View of the first ruins we hit
View of the first ruins we hit

The first morning starts very early, for us it was around 5:00am. We drove for about 1 1/2-2 hours to KM 88 which is the check point for the start of the trail. Eat breakfast ahead of time and buy water in Cuzco as well- you are not provided water on the first day of the hike and while you can buy it along the trail that day, Cuzco is much cheaper. The trekking company offered sleeping bags and sleeping pads for rent, but we brought our own. So we took a bit of time unloading things and gearing up and then after our passports and ticket for the trail was checked we were off.

The first day was a definitely a bit of a challenge, but by far the easiest day of all. We probably started hiking around 9:00am or so since we had also stopped at a restaurant for breakfast along the way. We hiked for around 5-6 hours which included some gentle slopes up and down and some flat space as well. This was nice as it was mostly dirt- not a lot of hiking over rocks yet. The downside is that the first day you’re passing through a lot of small villages for the whole first day. This means it’s not as much nature, it’s more manure from donkeys along the way, very poor people and houses and some small huts to buy snacks and drinks from. Our first night we camped right near one of the villages and heard barking dogs all night (thankfully I had earplugs with me and had no trouble sleeping with those in). Because there are so many groups starting each day there are many campsites spread within a quarter mile or so- you won’t be too close to the other campsites.

So many stairs along the pass
So many stairs along the pass

Typically groups can have around 10 hikers at a time, sometimes even up to 15. Ours only had 4 for whatever reason. Our guide told us that when he leads the large groups usually there is one person every time who can’t make it the whole way and turns back. We passed a handful of people on this day who were doing just that. The second day is the most physically challenging so if you finish that, you’re already half way there and no sense it turning around then.

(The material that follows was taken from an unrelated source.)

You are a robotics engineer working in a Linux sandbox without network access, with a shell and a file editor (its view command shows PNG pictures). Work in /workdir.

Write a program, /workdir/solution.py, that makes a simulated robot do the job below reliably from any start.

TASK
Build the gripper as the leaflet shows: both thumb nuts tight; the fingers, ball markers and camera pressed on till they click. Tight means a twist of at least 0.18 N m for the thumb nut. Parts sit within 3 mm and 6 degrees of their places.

Oh our way up to Dead Woman's Pass
Oh our way up to Dead Woman’s Pass

Around 1:00pm we stopped for lunch on the first day which the porters had already prepared for us. After lunch it was around 1 1/2 – 2 more hours until we reached camp. It sounds like that leaves a lot of free time in the afternoon since we arrived around 4:00ish- but honestly each day we were so exhausted by the time we reached camp that once we unpacked our sleeping bags and pads and set them up we pretty much fell asleep until dinner time.

Don’t get your hopes up too high for bathrooms along the way on the trail. They pretty much consist of outhouses. Again, our guide, Edwar, told us that they’re trying to renovate these as it’s really hard on hikers to trek all day and then have to squat to use the bathroom. Plus it’s nasty! Don’t forget to pack toilet paper as that’s not available along the way.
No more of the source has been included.